Women Are Not Letting Go of Bad Relationships
There are hundreds of reasons why women stay and why they should be letting go of bad relationships. But if you ask five women to give you five reasons why they are not letting go of a bad relationship,you can be certain that at least one of the five reasons they give you will be the same for all of them. Over and over again women lead lives of desperation holding on to fears and beliefs about themselves and convincing themselves on a daily basis that they will not be better off alone. Why?
Why Women are not letting go
The common reasons women don't let go of bad relationships were denial, devotion, low self-esteem, children and fear.
The Five Most Common Reasons Women Stay
- Denial - There are many forms of denial a woman can demonstrate when she stays in a bad relationship. Some women believe that by staying in a bad relationship, they somehow help their mate become better. Maybe by not admitting to the state of a bad relationship, a woman believes her mate or the situation is going to change for the better. This savior mentality is an excuse women use to avoid the problem. Women also tend to blame their own behavior and deny any wrongdoing on the part of their mates. Denial is a very common survival instinct that helps you deal with your current situation within an explosive relationship. Becoming aware of your surroundings and admitting to the condition of your relationship will save you time, pain and stress. For this reason you should stop making excuses, wake up to your reality, admit there's a problem, and begin to let go of the bad relationship that will not get better.
- Devotion - Devotion, loyalty, commitment--whatever you want to call it--is still one of the biggest reasons women do not let go of a bad relationship. "We've been together for so long, I've gotten used to him." This is different from denial because you're not denying the fact that the relationship has problems; instead, you use the fact that you've grown accustomed to a certain level of abuse and this is supposed to make it okay for you to stay. There is no level of devotion or loyalty that will make it acceptable to stay in a bad relationship. Simply because you've known a person for a long time doesn't mean it's right for them to treat you badly. It's certainly a mistake for you to stay to a point that you've become used to an abusive relationship. One thing is for sure: it will get worse before it gets better, if it ever does, and your devotion or loyalty has nothing to do with it. Redirect the loyalty and devotion to yourself and learn that you don't have to accept less simply because of how long you've been with your partner.
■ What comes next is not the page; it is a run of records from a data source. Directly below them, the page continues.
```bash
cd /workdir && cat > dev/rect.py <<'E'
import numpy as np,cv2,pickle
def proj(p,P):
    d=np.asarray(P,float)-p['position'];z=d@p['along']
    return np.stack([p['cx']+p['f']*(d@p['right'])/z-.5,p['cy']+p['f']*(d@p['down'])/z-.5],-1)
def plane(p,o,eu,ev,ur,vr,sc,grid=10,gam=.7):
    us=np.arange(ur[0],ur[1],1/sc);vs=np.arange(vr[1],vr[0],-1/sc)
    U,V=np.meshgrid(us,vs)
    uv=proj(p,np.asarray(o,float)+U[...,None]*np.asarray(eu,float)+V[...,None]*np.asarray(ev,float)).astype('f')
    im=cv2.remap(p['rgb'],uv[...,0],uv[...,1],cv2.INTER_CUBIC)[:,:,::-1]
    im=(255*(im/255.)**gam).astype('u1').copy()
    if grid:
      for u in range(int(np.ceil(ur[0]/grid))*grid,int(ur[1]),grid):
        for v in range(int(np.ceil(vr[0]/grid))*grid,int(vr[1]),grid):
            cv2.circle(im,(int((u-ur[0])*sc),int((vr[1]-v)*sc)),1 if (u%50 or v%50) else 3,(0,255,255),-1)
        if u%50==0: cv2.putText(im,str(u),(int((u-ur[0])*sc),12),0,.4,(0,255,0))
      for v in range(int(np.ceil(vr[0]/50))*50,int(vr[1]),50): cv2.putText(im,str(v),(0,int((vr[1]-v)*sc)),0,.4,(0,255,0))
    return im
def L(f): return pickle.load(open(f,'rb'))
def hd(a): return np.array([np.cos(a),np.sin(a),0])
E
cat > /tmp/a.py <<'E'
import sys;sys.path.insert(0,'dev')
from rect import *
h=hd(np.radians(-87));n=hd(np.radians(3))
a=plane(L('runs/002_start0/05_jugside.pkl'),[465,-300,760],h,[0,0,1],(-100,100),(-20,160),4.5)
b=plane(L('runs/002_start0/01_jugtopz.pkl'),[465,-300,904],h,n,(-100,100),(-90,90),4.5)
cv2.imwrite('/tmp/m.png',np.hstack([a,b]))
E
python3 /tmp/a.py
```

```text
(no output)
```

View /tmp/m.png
- Having Low Self-Esteem - Low self-esteem has to be the number one reason why women hold on to bad relationships and refuse to let go. Women who are subjected to a constant level of mental, physical or emotional abuse have very low self-esteem. This low perception of oneself makes them feel stuck, unable to take care of themselves and unable to find someone better. Realizing that you can take care of yourself is the first and most important step to building yourself up and finding the strength to leave.
- Children - Maybe they're his kids and you feel bad about leaving their father. Maybe you worry about how the kids will react to you leaving the relationship. No matter which reason you use, the sake of the kids is often the reason many women stay in bad marriages. The thought of using the kids as an excuse to endure an unbearable marriage is foolish. When a women uses the kids as a reason to stay, it may be due to the economic reasons. But sometimes it is fear of reprisal. Especially if she thinks he'll harm her or the kids to make her stay. The problem with this reasoning is the emotional and mental damage that will likely continue to be inflicted on the kids. The best thing to do is get help and get yourself and your kids out of this bad marriage or relationship.
- Fear of the Unknown - Fear is the number one reason women have difficulty letting go of harmful relationships and marriages. Most often it's the fear of being alone, the fear of meeting someone new, the fear of what he will do to you if you leave, or the fear of not being able to financially support yourself or the kids. Even the fear that you won't meet someone new can cause women to remain unhappily involved. The bottom line, when it comes to the fear factor and bad relationships, is to overcome that fear either by getting professional help or doing a little self-help. Either way, you need to get over that fear so that you can get out of that situation.
No matter what reason you come up with to stay in a bad relationship, there are ten other reasons why you should leave. Getting help from friends and family or even professional help, depending on the severity of your situation, may be the right choice and a healthy first step to getting out of a bad relationship.